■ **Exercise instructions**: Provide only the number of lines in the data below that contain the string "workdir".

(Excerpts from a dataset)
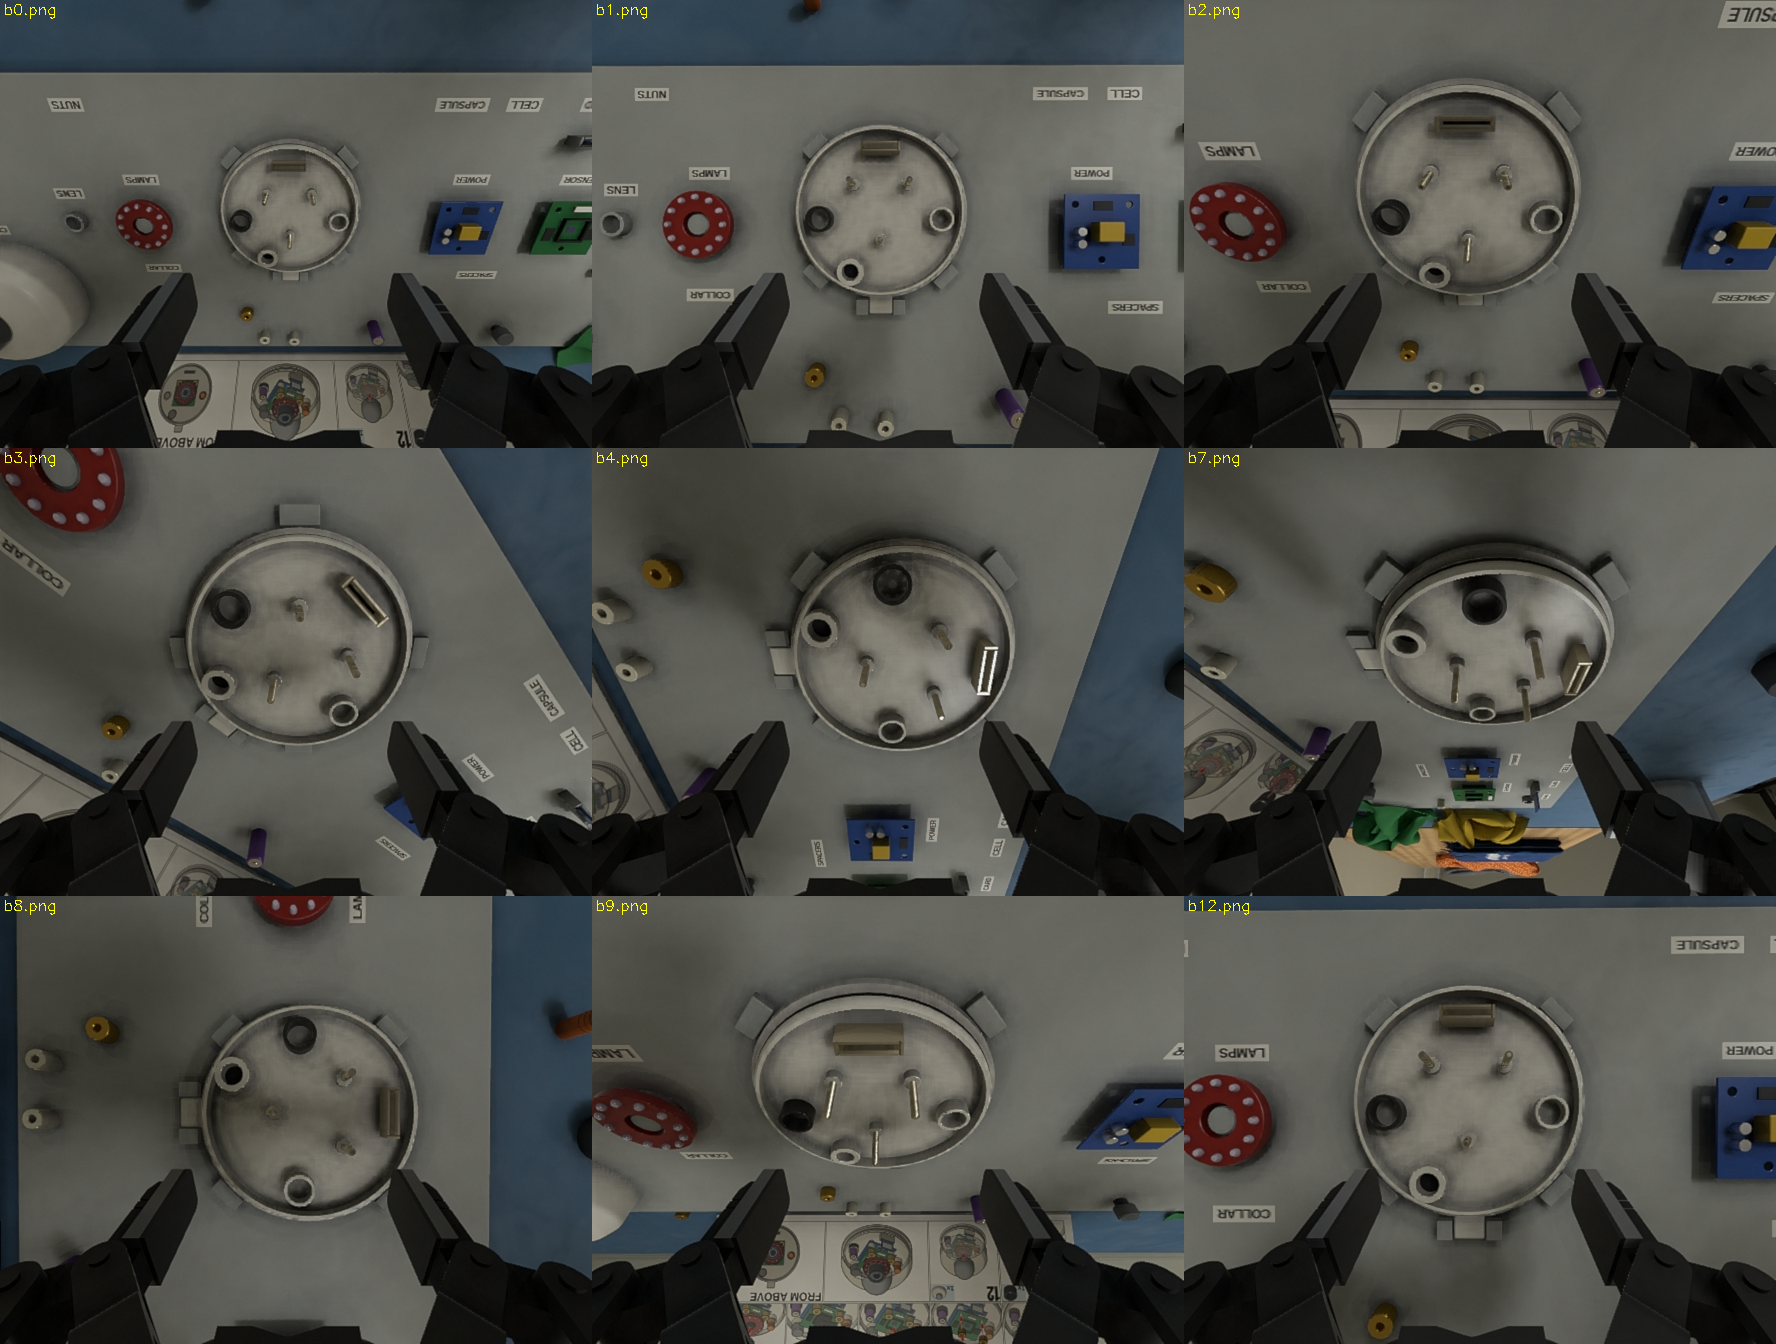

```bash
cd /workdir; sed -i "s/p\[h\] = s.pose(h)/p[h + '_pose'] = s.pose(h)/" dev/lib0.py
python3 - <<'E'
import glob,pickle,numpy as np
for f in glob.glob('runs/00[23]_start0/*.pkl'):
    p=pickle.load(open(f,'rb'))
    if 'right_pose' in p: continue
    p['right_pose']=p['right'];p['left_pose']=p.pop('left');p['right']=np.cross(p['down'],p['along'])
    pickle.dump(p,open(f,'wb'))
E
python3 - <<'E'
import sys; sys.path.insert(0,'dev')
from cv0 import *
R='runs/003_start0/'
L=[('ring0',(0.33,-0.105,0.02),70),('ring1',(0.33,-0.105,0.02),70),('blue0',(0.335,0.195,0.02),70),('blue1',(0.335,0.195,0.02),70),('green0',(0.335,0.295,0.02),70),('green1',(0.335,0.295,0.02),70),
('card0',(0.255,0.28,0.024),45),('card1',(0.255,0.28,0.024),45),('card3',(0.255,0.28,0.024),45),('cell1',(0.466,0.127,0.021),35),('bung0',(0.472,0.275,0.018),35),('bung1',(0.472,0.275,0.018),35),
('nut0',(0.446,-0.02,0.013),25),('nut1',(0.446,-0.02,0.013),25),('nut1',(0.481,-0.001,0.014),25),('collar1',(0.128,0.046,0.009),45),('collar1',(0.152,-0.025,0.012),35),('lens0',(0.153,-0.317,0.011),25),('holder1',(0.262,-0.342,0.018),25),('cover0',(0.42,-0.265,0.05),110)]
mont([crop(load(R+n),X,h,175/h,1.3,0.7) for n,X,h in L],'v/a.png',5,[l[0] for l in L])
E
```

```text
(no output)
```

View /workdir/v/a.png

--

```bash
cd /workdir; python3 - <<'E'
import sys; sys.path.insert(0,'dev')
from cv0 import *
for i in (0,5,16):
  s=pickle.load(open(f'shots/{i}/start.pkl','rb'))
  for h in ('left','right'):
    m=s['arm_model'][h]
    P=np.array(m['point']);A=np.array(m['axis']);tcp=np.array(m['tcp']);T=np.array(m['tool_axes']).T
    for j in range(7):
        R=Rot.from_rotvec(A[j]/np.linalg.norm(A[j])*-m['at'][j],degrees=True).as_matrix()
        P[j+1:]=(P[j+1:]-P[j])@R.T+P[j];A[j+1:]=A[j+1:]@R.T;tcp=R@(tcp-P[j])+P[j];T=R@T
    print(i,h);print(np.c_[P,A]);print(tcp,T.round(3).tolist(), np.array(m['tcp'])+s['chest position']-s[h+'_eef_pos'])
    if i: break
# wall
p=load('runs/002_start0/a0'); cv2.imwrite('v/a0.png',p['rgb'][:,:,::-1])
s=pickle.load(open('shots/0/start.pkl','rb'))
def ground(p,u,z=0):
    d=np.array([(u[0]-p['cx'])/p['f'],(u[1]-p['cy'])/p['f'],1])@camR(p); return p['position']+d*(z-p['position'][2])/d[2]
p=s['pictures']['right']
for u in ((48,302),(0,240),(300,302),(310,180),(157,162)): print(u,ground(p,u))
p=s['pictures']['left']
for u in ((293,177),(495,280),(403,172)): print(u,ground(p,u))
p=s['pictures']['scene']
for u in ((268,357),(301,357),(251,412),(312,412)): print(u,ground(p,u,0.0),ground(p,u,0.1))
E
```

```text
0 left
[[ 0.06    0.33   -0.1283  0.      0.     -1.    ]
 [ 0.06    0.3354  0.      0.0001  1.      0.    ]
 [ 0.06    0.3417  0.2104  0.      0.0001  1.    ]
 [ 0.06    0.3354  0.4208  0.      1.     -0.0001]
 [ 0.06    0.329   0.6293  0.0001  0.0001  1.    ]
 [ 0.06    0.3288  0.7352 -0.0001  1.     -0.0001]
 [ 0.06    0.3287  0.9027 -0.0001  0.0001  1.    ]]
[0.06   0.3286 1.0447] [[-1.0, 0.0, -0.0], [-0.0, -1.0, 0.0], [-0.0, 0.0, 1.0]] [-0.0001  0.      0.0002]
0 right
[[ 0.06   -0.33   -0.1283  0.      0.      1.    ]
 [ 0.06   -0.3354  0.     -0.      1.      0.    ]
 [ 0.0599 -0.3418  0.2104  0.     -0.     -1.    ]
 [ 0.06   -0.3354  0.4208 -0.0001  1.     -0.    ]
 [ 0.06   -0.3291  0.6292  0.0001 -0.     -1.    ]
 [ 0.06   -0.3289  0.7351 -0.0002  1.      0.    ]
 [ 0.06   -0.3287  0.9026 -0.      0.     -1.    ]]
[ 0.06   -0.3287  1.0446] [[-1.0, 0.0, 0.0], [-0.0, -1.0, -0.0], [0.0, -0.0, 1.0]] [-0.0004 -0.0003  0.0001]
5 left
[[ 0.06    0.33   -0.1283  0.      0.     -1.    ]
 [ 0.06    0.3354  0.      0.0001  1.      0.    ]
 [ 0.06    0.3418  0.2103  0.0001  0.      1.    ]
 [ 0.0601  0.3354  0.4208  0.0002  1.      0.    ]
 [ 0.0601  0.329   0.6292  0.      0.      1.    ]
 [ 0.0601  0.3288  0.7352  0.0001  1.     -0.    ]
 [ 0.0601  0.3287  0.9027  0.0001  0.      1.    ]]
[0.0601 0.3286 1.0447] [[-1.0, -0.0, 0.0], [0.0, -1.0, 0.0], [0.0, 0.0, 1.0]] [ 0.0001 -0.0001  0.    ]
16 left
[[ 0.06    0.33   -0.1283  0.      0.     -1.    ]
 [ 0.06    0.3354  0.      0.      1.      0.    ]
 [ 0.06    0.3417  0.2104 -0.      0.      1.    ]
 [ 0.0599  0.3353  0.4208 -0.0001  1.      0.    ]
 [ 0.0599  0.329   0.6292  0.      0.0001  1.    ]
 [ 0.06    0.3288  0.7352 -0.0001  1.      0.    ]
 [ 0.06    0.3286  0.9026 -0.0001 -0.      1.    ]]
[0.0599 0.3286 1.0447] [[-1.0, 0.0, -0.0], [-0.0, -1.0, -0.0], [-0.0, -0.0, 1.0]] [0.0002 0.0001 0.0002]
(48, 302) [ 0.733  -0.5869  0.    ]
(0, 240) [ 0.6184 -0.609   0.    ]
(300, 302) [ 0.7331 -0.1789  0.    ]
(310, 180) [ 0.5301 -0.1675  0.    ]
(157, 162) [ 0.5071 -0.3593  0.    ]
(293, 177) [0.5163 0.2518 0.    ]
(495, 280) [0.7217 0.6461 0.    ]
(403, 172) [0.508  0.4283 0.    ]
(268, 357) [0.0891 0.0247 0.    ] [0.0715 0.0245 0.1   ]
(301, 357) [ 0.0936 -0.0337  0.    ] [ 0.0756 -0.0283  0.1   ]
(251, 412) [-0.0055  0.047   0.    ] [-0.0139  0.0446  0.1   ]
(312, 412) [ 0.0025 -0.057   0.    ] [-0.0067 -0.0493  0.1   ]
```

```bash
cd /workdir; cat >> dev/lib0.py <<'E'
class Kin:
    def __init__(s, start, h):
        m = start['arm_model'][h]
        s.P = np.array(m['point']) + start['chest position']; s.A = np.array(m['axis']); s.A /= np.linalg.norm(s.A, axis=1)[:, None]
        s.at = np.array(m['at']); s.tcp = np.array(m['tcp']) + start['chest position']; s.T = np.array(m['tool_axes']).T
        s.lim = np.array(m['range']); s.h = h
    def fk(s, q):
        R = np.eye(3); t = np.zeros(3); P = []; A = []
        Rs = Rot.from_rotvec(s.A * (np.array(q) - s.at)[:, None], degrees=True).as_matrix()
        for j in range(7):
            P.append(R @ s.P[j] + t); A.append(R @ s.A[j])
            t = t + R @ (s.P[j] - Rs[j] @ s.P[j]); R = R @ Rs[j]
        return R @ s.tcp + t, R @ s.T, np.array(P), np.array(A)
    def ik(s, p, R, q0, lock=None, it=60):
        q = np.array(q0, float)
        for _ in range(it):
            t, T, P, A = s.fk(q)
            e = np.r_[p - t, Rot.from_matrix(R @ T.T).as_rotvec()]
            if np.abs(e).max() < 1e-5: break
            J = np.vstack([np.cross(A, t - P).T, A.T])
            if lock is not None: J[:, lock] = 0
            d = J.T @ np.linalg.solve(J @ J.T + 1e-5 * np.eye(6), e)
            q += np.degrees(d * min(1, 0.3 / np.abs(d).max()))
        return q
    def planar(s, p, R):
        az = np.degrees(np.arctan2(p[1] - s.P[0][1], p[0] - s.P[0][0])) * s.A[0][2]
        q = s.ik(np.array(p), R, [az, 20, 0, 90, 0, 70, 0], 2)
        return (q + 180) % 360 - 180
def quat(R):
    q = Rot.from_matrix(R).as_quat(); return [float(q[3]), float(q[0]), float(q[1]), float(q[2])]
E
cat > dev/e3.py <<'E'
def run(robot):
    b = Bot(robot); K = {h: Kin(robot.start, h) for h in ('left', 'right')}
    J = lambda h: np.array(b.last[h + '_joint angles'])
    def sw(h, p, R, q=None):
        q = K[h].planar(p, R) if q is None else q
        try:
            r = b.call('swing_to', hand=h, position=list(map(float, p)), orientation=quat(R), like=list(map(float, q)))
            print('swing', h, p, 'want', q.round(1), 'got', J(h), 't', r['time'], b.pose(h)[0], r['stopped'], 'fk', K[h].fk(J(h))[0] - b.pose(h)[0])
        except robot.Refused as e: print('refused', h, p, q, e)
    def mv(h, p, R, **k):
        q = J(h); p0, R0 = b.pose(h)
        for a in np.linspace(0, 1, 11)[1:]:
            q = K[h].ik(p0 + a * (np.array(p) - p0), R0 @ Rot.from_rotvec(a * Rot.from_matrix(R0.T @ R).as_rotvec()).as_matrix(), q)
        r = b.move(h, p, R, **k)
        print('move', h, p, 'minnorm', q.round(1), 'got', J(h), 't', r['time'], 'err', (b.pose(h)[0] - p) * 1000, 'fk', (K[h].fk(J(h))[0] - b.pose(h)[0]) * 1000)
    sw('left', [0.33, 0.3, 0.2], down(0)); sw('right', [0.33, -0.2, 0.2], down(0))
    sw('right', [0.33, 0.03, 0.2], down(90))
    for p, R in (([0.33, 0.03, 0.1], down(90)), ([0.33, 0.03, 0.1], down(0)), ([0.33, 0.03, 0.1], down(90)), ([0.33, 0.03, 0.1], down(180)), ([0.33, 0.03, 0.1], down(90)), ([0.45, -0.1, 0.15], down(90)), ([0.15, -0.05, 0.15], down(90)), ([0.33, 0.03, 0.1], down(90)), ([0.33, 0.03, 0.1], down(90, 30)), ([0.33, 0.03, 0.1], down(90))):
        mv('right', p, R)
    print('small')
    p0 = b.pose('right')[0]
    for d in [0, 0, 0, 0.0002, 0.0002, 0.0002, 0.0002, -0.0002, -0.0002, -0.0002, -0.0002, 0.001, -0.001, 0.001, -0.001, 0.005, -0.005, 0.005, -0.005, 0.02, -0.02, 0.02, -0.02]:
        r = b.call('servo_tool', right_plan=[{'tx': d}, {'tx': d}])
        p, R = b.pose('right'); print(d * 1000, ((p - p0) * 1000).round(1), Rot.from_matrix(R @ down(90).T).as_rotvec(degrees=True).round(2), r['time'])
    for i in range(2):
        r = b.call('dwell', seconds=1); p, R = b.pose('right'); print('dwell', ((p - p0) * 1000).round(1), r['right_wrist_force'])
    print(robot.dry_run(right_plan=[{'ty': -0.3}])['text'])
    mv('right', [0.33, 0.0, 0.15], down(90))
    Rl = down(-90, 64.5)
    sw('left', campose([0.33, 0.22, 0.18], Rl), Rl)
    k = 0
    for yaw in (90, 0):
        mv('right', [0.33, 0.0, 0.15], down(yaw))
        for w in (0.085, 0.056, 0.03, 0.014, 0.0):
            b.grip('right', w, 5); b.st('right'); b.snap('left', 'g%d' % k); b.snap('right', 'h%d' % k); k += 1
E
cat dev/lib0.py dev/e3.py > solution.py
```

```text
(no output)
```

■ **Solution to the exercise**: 4